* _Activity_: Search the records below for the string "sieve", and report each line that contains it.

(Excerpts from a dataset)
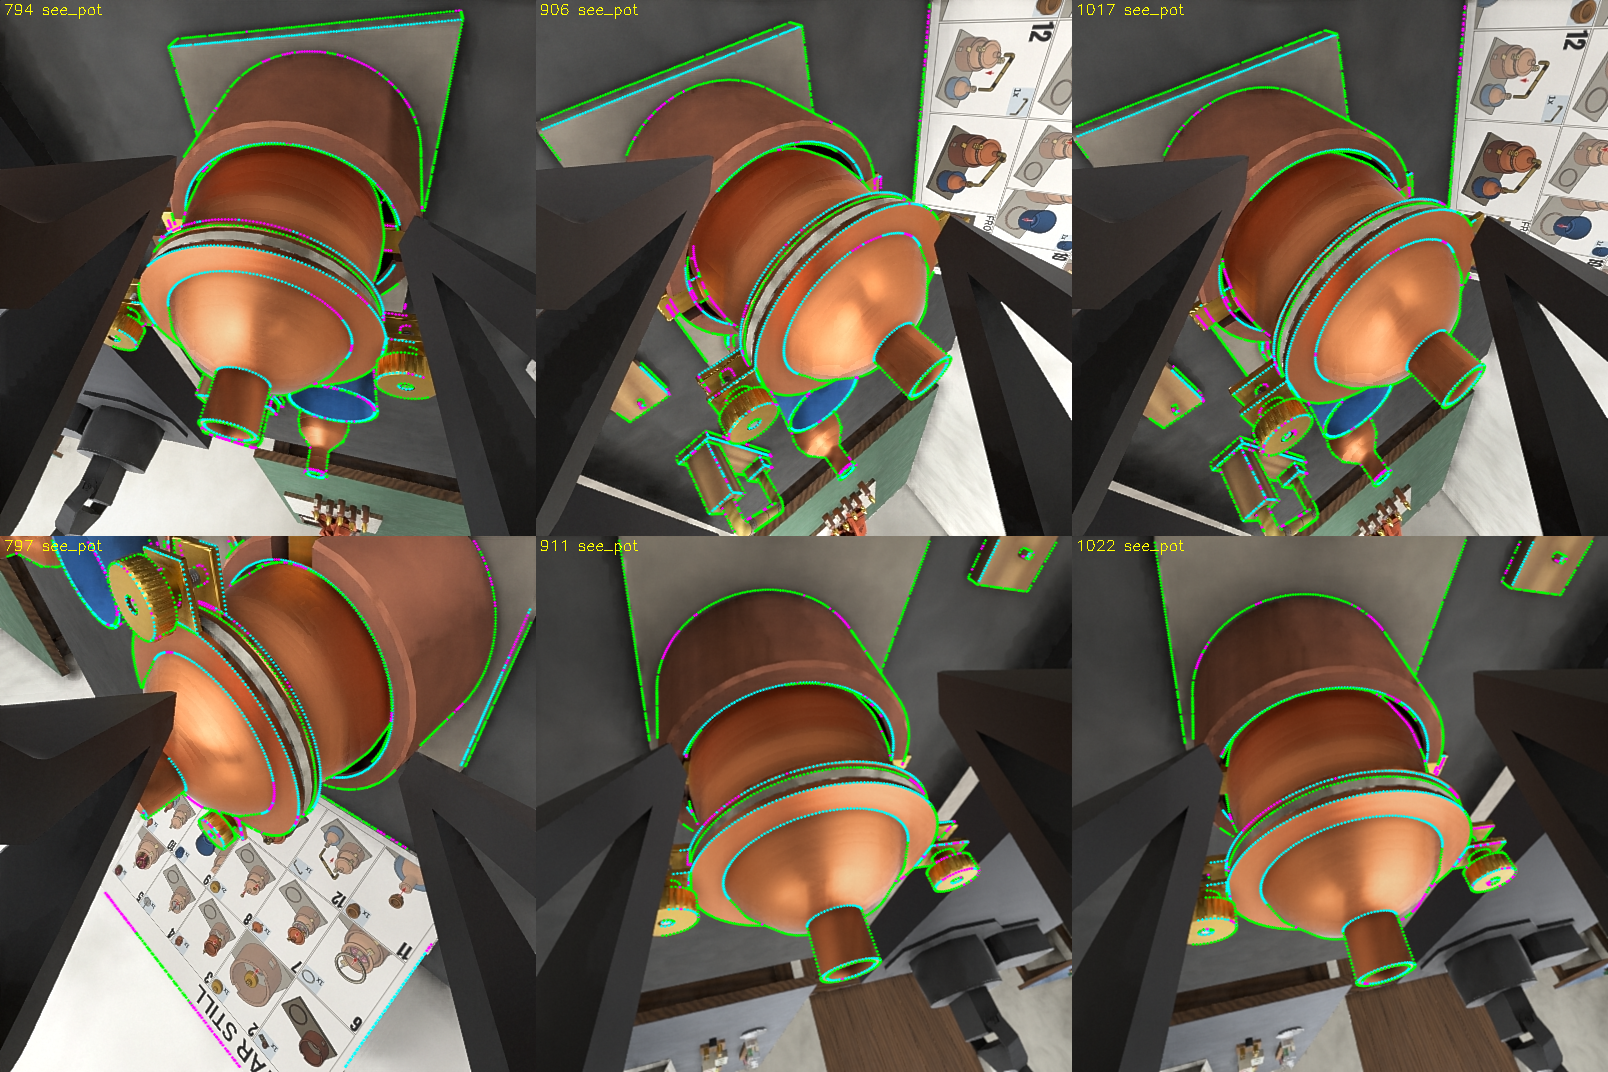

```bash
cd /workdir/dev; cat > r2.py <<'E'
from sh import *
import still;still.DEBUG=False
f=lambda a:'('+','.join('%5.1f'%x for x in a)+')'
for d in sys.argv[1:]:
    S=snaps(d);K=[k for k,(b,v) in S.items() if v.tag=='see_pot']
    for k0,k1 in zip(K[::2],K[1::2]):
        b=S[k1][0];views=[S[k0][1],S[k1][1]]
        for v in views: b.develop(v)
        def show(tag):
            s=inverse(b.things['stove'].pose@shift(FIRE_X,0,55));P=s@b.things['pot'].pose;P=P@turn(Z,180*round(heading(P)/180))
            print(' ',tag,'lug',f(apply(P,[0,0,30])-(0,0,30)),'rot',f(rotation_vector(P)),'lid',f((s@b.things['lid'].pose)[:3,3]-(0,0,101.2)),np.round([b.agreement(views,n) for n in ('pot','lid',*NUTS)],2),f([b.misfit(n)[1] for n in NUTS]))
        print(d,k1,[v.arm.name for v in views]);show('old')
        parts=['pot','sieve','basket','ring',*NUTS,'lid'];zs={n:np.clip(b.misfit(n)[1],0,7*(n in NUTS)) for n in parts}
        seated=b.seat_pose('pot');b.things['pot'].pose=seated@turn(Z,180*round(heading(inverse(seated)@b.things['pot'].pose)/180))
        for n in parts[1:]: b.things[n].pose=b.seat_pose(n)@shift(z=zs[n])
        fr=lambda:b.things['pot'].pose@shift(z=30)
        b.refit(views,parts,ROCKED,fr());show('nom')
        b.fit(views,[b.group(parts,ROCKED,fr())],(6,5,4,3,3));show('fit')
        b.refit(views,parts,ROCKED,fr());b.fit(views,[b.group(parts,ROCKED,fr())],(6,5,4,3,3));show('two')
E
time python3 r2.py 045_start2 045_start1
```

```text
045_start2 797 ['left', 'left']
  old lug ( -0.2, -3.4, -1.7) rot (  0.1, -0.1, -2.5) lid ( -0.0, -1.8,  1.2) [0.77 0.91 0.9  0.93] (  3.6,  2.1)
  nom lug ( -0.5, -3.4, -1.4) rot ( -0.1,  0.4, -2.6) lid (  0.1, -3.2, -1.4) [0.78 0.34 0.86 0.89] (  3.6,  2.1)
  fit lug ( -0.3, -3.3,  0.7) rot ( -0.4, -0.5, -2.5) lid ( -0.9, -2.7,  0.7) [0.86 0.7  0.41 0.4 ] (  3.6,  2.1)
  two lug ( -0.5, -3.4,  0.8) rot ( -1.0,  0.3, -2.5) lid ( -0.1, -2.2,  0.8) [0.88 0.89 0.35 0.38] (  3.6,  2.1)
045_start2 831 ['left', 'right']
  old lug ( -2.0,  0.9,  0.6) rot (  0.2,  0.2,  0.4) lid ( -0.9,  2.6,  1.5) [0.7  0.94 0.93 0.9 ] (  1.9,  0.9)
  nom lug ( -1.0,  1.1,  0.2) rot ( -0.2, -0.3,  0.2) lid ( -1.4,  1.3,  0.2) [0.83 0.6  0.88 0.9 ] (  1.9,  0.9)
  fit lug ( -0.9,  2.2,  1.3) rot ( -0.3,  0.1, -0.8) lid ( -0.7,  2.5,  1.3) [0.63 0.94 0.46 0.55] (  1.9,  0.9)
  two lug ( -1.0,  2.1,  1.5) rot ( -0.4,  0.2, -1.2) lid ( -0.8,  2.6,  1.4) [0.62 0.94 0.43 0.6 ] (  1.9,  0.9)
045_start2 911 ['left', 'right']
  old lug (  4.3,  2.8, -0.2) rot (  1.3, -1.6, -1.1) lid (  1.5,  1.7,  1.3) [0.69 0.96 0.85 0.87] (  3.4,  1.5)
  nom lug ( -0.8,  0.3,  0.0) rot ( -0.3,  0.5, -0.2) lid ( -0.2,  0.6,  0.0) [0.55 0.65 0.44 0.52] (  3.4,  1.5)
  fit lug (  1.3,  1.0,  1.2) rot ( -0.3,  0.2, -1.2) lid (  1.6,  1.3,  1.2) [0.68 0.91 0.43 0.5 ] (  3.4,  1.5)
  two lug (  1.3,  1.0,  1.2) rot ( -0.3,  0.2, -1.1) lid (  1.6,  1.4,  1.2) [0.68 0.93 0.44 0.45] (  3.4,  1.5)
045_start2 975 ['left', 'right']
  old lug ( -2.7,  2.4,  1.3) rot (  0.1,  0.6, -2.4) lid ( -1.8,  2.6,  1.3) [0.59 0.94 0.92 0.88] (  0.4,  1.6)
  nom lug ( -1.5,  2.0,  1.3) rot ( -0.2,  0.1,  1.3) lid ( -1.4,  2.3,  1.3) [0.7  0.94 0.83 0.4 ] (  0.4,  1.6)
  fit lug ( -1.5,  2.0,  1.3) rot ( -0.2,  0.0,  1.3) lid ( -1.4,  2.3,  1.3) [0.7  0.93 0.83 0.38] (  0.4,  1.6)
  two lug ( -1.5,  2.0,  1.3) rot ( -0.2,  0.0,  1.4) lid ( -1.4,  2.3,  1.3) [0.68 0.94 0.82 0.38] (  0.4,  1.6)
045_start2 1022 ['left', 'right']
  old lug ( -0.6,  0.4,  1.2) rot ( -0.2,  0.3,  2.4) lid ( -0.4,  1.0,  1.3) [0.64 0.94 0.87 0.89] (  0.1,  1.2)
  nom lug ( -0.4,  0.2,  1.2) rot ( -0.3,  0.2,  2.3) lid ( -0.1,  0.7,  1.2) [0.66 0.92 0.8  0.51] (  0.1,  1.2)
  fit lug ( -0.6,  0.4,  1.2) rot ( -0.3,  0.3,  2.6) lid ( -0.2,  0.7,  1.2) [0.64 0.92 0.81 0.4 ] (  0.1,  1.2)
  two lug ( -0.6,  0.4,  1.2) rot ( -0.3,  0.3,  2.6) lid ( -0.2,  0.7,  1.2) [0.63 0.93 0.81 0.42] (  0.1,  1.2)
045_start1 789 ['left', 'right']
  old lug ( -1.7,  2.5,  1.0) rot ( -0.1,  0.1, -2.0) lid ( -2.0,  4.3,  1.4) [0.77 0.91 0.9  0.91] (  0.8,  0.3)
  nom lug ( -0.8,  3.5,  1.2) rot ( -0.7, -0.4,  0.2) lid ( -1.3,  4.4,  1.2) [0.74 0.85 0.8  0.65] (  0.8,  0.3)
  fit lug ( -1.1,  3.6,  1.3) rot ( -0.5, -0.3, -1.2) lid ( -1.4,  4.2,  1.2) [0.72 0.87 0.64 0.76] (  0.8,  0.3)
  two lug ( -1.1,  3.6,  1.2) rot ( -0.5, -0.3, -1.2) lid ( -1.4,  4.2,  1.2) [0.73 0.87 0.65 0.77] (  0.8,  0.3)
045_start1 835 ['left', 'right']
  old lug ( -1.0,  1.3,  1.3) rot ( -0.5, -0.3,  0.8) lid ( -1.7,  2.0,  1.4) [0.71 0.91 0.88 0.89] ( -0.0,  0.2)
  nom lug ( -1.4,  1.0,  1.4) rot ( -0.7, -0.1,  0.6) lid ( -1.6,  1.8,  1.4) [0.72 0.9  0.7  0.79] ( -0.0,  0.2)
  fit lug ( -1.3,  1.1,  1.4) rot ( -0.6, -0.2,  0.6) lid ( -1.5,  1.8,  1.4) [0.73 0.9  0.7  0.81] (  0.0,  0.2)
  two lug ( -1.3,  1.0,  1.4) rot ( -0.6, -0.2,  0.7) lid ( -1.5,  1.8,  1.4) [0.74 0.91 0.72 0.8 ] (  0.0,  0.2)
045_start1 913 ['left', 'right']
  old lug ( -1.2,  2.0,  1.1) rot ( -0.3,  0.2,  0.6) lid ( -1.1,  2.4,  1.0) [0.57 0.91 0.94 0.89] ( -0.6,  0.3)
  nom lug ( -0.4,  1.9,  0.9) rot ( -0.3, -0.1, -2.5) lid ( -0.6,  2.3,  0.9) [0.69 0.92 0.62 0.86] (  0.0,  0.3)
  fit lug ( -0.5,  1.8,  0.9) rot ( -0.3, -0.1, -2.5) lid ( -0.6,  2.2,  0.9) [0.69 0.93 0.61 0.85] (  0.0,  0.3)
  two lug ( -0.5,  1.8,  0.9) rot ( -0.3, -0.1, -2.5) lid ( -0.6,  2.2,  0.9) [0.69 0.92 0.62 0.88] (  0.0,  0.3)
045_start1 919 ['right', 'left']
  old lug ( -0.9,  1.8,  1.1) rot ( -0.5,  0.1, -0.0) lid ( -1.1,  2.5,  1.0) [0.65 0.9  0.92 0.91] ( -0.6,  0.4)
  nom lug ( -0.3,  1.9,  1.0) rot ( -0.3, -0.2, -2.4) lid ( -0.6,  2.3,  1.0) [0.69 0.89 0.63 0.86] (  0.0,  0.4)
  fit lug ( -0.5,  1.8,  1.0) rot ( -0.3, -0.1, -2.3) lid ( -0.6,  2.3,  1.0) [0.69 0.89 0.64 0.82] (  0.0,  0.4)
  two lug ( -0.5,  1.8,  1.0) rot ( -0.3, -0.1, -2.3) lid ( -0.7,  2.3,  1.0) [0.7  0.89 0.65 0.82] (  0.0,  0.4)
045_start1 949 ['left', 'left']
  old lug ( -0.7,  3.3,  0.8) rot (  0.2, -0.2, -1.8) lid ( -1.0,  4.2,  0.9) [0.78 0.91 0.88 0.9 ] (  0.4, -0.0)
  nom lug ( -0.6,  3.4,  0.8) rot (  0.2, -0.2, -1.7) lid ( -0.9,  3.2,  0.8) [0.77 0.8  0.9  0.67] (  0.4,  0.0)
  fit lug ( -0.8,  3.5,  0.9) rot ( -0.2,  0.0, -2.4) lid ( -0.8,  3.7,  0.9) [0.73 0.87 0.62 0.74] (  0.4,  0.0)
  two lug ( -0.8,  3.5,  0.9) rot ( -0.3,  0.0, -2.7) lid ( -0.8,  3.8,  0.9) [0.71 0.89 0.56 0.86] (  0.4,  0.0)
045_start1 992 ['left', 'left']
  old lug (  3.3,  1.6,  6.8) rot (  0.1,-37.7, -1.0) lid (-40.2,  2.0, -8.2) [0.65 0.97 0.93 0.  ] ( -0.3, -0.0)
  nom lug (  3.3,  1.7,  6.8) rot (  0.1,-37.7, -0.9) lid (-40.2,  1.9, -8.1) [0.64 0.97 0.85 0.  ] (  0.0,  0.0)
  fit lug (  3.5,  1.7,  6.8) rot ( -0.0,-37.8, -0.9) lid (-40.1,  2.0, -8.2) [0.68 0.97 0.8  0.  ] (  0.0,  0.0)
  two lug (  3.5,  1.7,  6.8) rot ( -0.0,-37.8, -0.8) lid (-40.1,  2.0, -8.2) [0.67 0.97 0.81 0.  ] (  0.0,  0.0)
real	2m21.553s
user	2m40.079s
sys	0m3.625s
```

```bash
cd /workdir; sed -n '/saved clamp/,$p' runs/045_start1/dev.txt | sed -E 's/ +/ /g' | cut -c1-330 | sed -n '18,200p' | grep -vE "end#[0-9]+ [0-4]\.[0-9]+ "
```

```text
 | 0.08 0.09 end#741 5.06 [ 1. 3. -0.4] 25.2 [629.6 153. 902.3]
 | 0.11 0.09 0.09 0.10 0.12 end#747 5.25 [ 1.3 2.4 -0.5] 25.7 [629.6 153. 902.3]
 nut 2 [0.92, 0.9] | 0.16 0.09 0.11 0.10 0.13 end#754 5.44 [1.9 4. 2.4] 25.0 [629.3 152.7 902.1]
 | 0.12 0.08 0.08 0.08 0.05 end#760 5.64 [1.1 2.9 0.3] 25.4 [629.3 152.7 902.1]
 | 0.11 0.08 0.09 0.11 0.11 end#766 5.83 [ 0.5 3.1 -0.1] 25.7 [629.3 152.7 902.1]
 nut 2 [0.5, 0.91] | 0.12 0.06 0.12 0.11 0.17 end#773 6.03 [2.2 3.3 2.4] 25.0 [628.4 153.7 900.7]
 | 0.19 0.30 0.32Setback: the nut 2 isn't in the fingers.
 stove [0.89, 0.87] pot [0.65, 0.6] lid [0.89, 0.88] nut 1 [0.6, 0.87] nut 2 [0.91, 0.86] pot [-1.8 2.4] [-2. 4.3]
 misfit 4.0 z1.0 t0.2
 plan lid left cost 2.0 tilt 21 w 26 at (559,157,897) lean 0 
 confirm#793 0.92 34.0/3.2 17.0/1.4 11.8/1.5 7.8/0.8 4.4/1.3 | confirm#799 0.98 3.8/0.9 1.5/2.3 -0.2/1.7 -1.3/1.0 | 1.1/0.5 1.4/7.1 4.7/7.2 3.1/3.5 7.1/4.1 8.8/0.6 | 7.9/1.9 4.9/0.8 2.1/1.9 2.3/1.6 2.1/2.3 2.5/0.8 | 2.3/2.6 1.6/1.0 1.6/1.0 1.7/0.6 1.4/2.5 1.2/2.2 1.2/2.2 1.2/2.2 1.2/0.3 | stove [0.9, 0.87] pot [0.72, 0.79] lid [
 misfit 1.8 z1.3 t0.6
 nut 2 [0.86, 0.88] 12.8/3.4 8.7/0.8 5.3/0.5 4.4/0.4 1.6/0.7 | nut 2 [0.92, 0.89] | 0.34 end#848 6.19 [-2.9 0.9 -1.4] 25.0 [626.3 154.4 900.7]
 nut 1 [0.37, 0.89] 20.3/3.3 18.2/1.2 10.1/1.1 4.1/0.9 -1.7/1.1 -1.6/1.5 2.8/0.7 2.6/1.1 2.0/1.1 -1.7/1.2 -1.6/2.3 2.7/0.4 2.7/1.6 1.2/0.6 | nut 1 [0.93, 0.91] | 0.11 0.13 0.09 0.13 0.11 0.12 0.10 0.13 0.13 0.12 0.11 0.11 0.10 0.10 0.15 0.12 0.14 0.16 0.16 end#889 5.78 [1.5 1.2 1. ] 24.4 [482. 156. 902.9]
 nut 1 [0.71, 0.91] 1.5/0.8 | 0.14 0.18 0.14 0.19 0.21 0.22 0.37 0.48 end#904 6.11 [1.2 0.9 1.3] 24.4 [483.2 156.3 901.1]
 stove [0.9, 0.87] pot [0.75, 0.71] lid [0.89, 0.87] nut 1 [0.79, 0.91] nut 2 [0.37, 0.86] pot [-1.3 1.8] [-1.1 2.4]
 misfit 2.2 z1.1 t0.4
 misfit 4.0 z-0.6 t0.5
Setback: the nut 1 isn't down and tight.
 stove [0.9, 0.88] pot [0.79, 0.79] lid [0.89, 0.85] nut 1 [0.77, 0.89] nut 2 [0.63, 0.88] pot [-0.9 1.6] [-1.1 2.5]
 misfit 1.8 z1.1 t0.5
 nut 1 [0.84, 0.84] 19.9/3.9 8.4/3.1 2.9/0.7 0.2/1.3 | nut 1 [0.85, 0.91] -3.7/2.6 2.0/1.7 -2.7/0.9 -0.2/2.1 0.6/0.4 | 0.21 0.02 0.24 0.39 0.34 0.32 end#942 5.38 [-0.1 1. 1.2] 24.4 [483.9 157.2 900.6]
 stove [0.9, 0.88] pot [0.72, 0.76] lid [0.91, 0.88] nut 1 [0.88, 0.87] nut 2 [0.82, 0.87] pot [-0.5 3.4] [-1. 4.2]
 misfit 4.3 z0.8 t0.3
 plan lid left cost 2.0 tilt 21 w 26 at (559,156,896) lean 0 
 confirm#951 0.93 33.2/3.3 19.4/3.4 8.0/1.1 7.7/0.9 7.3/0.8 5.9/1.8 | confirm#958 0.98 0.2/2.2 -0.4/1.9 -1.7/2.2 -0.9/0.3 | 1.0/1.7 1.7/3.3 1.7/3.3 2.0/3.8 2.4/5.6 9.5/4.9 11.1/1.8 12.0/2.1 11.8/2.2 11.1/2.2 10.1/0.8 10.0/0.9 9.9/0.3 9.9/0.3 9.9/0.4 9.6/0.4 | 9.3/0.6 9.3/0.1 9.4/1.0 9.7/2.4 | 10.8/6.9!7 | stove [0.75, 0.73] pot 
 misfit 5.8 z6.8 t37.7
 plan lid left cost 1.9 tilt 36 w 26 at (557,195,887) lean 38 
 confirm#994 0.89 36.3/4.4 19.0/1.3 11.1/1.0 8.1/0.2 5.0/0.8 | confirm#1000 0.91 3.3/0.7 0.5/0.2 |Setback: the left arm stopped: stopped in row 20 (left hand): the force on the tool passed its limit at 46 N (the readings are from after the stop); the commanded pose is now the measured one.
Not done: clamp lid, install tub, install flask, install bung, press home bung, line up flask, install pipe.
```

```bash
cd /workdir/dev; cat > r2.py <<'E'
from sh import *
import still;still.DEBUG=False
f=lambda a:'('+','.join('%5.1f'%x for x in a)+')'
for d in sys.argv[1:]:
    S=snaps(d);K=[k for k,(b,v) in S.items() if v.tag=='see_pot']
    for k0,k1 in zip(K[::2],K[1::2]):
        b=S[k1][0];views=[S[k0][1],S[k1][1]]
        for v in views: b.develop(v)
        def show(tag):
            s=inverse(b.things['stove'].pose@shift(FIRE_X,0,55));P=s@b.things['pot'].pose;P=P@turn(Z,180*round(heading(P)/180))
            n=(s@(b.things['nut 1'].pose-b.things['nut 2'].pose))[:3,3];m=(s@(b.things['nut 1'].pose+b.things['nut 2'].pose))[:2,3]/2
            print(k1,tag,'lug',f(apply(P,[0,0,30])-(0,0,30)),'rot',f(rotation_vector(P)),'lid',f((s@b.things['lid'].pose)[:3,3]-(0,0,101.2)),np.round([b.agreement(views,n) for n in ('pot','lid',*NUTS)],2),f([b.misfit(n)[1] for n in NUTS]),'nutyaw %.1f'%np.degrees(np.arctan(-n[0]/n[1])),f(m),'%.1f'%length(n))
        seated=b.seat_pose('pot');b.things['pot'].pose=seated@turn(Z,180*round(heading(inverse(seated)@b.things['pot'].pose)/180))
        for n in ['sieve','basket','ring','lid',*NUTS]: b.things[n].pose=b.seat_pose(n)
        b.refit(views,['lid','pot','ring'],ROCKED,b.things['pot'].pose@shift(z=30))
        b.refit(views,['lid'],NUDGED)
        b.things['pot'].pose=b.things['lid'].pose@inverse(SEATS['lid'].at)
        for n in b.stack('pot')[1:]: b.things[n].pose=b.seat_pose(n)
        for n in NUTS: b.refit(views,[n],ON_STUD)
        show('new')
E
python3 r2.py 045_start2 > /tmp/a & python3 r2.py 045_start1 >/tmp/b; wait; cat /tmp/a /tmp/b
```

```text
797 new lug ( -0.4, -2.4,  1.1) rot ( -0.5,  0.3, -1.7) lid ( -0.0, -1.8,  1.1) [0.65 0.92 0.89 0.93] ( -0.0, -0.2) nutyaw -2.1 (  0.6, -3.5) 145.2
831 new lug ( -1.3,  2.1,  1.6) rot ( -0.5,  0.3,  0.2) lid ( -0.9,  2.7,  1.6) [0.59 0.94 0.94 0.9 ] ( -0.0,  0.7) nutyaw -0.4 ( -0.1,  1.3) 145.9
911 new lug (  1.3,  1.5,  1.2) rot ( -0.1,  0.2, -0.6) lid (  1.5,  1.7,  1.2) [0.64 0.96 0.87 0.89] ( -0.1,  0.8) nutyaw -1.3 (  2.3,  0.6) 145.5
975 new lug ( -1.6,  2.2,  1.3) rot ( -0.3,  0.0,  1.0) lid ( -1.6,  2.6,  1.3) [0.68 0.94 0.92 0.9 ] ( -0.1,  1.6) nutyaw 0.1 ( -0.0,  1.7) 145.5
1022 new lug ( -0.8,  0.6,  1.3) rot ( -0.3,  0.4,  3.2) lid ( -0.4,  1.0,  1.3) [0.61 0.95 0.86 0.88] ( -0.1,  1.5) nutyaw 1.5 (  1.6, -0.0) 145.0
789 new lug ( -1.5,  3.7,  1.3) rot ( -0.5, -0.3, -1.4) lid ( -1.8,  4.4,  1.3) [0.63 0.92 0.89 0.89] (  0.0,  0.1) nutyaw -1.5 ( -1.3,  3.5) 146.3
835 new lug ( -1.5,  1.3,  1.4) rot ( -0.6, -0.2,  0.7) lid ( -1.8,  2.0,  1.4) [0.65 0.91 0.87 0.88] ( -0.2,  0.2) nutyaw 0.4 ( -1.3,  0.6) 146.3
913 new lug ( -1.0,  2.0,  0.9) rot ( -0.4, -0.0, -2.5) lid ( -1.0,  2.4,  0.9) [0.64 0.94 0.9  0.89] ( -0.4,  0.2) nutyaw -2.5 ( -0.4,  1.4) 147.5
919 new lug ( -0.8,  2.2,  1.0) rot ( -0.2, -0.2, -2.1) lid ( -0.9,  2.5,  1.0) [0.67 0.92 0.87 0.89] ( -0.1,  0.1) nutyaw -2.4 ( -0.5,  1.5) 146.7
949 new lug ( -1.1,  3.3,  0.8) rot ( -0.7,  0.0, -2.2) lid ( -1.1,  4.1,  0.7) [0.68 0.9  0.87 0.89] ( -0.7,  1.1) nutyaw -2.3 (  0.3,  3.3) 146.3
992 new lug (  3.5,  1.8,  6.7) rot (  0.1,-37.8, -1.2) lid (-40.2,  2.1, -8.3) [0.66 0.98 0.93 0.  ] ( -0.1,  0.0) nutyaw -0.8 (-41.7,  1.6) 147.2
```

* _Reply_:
        parts=['pot','sieve','basket','ring',*NUTS,'lid'];zs={n:np.clip(b.misfit(n)[1],0,7*(n in NUTS)) for n in parts}
        for n in ['sieve','basket','ring','lid',*NUTS]: b.things[n].pose=b.seat_pose(n)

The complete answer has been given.